Im ganzen Flowtex-Komplex sei «kein weisses Geld» vorhanden gewesen, es habe keine legalen Einkünfte gegeben, führte die Anklage aus. Der Geschäftsführer sei jahrelang ein erfolgreicher Betrüger gewesen. Die Delinquenz seiner Ex-Frau habe am Tag seiner Verhaftung angefangen. Sofort habe sie begonnen, Vermögenswerte beiseitezuschaffen und zwar «mit einer stupenden Sicherheit und einer durchdachten Strategie». Ihre Hilflosigkeit sei nur gespielt, sie habe getan, wozu nur eine Überzeugungstäterin in der Lage sei und dabei eine «erstaunliche Chuzpe» an den Tag gelegt. «Sie wollte ihr Luxusleben ungerührt weiterführen», so der Staatsanwalt. Weil die Suche nach den Geldern zeitraubend und teuer gewesen sei, habe die Insolvenzverwaltung mit der Ex-Frau einen Vergleich geschlossen, den sie allerdings nicht einhielt: Für eine Entschädigung von 20 Millionen D-Mark verpflichtete sie sich, ihr Vermögen von 366 Millionen D-Mark an die Insolvenzbehörde zu übergeben.

Mit Millionen ins Engadin

Die Anklage schilderte weiter, dass das Ehepaar sich bemüht habe, bei Transaktionen möglichst keine Spuren zu hinterlassen. Der Flowtex-Geschäftsführer sei bei gutem Wetter immer wieder nach Samedan geflogen. Dabei habe er Plastiksäcke mit jeweils drei, vier Millionen D-Mark transportiert, die danach in St. Moritz bar auf ein Konto einbezahlt wurden.
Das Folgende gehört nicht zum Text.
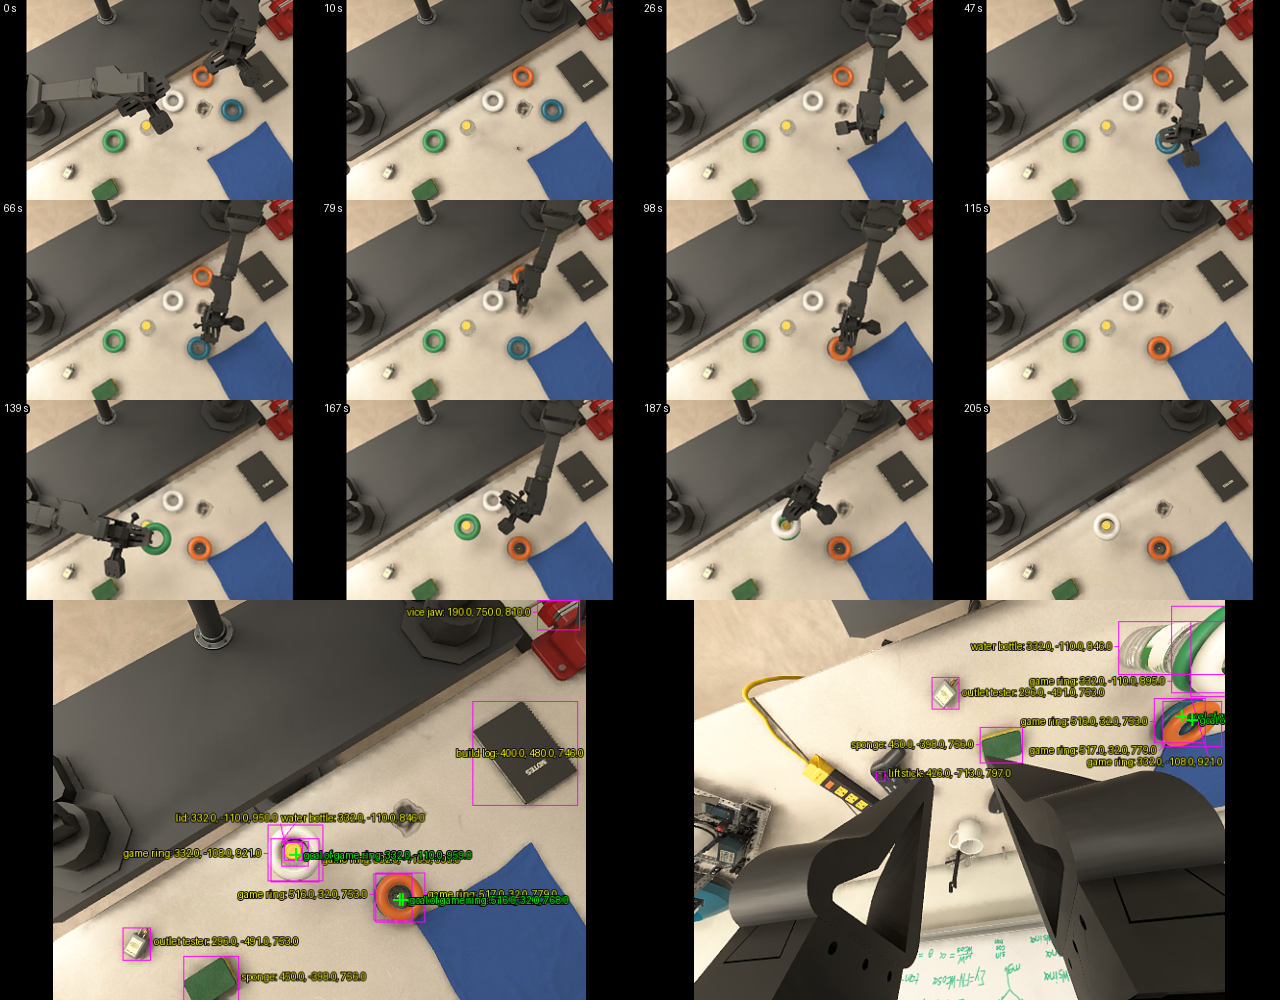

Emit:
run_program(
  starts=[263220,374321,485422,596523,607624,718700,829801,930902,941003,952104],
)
Die Frau habe auch die beiden Kinder in ihre Vermögensgeschäfte einbezogen. Die Angeklagte habe Anwälte beschäftigt, die mit juristischen Manövern die Geldwäscherei «als normales Alltagsgeschäft» erscheinen lassen sollten. «Nun steht eine ganze Familie mit ihrem Anwalt vor Gericht», fasste der Staatsanwalt zusammen. (sda)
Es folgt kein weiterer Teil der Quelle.